SECURITIES AND EXCHANGE COMMISSION
(Release No. 35-27840; 70-10100)
Allegheny Energy, Inc., et al.
Supplemental Order Extending Authorization to Enter into Financing Transactions and to Pay Dividends out of Capital or Unearned Surplus; Reserving Jurisdiction
April 29, 2004
Allegheny Energy, Inc. ("Allegheny"), a registered holding company, and Allegheny Energy Supply Company, LLC ("AE Supply"),1 a registered holding company and public-utility company subsidiary of Allegheny (together "Applicants"), Hagerstown, Maryland, have filed a post-effective amendment ("Amendment") to a previous application-declaration under sections 6(a), 7 and 12(c) of the Act and rules 46, 52 and 54 under the Act.
Applicants seek a continuation through December 31, 2004 ("Extended Authorization Period"), of the authorizations, financing parameters, and other terms and conditions of previous financing orders as described below, including relief from the Commission's requirement that they maintain a common equity ratio of at least 30%. They also seek a continuation through the Extended Authorization Period of the dividend authority previously granted to AE Supply, authority to issue and sell up to $350 million in common stock, and authority to have outstanding at any time up to $1.950 billion in short- and long-term debt. The Applicants also request that the Commission reserve jurisdiction, pending completion of the record, over certain authorizations granted in previous financing orders as described in more detail below.
Applicants received authority to engage in a broad range of financing transactions through July 31, 2005. See Holding Co. Act Release No. 27486 (Dec. 31, 2001) ("Original Financing Order"), as supplemented by Holding Co. Act Release No. 27521 (April 17, 2002) ("April Order"), Holding Co.

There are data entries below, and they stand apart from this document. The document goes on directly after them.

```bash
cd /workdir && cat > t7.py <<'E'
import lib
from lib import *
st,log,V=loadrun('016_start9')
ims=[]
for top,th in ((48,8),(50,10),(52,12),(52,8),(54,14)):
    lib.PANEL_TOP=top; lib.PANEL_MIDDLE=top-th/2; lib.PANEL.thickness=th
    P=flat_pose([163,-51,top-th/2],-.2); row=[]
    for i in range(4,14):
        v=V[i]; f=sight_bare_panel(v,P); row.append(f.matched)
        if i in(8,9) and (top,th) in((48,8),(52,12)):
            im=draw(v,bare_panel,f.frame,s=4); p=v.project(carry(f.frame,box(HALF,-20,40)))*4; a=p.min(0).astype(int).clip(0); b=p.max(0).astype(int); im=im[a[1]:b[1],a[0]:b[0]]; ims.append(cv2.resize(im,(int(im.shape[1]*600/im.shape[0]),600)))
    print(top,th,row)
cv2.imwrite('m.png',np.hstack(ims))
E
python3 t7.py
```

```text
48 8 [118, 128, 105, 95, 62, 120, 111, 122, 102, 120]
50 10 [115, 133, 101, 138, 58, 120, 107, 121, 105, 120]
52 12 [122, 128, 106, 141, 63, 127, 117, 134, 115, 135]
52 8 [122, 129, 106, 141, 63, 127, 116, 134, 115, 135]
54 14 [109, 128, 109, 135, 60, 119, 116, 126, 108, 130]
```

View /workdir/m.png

Act Release No. 27579 (Oct. 17, 2002) ("Supplemental Order", and together with the Original Financing Order and the April Order, "Financing Order"), Holding Co. Act Release No. 27652 (Feb. 21, 2003) ("Capitalization Order"), and Holding Co. Act Release No. 27780 (Dec. 22, 2003) ("Continuation Order").2
The Financing Order grants, among other things, the following authorizations:
The Financing Order established a number of financing parameters as conditions to the authorized financing transactions. These parameters include requirements that Allegheny maintain, on a consolidated basis, common equity of 30 percent of total capitalization and that AE Supply maintain common equity of 30 percent of total capitalization.

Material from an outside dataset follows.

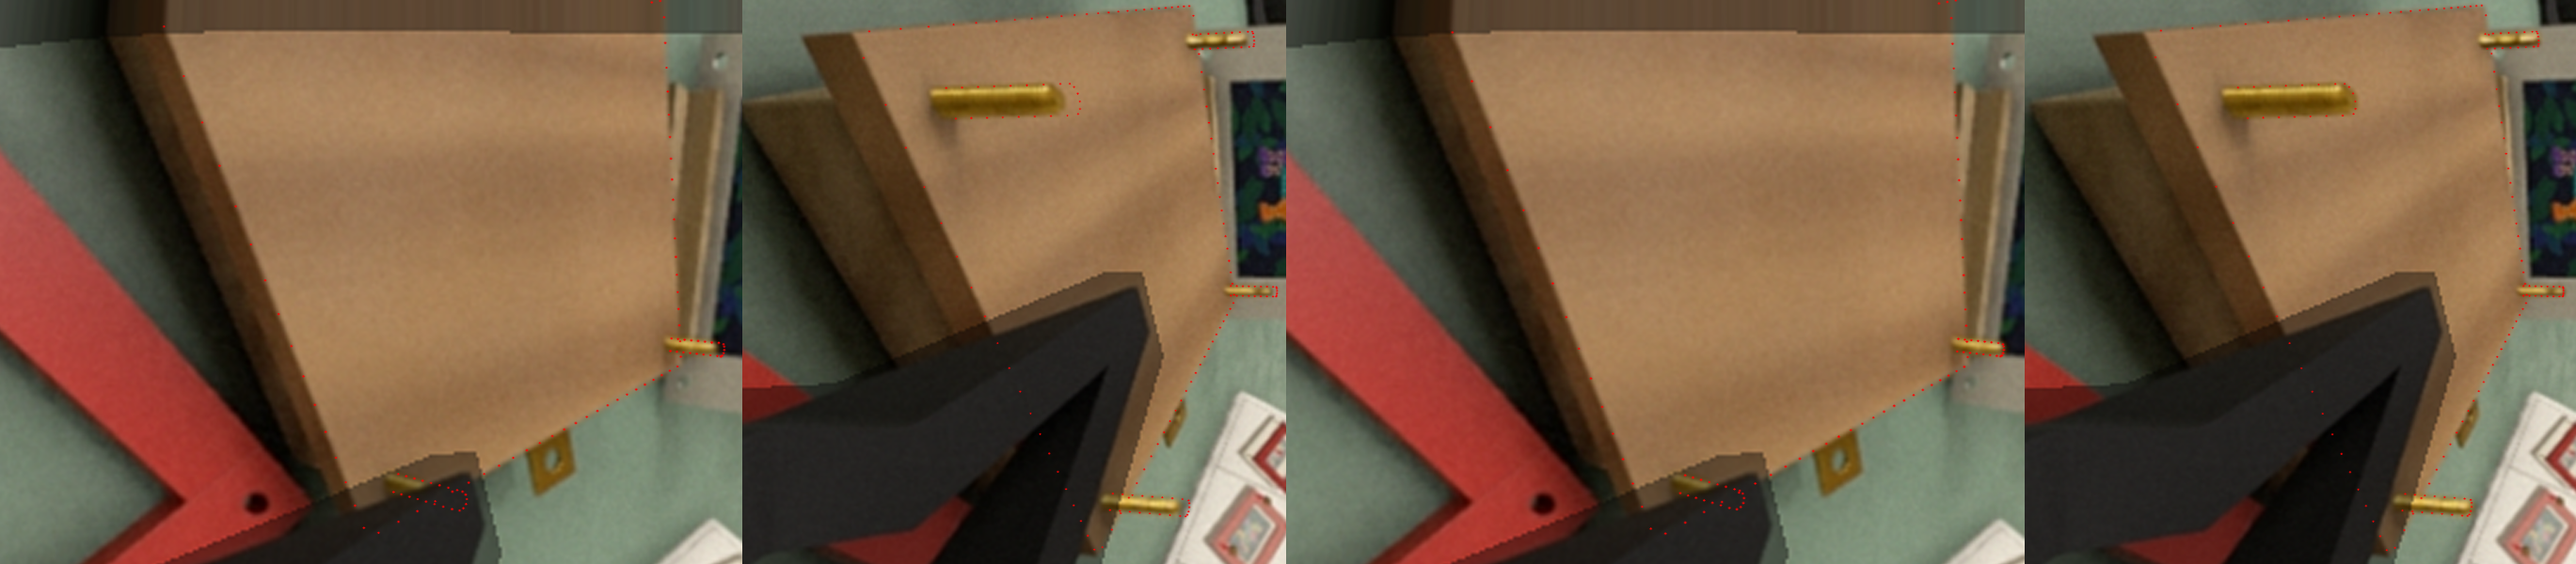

In the Capitalization Order, the Commission modified the financing parameters as follows ("Revised Financing Conditions"):
In addition, the Capitalization Order authorized AE Supply to pay dividends of up to $500 million out of capital and unearned surplus in order to provide Allegheny with necessary liquidity.
Applicants committed in their application seeking the Capitalization Order that at any time Allegheny's ratio of common equity to total capitalization is not at least 30 percent, neither Allegheny nor any of its subsidiaries will invest or commit to invest any funds in any new projects which qualify as EWGs or FUCOs; provided, however, that Allegheny may increase its investment in EWGs as a result of the qualification of existing projects as EWGs; and Allegheny may make additional investments in an existing EWG to the extent necessary to complete any project or to preserve or enhance the value of Allegheny's investment.7 Allegheny requested the Commission to reserve jurisdiction over any additional investment by Allegheny and its subsidiaries in EWGs and FUCOs during the period that Allegheny's common equity ratio is below 30 percent.
Applicants also committed that at any time Allegheny's ratio of common equity to total capitalization is not at least 30 percent, neither Allegheny nor any of its subsidiaries will invest or commit to invest any funds in any new energy-related company within the meaning of rule 58 under the Act ("Rule 58 Company"); provided, however, that Allegheny may increase its investment in an existing Rule 58 Company to the extent necessary to complete any project or to preserve or enhance the value of Allegheny's investment in the company. The commitment also stipulated that Allegheny and/or AE Supply may invest in one or more new Rule 58 Companies which may be created in connection with the restructuring and/or reorganization of the existing energy trading business of AE Supply and its subsidiaries. Allegheny requested that the Commission reserve jurisdiction over any additional investment by Allegheny and its subsidiaries in Rule 58 Companies during the period that Allegheny's common equity ratio is below 30 percent.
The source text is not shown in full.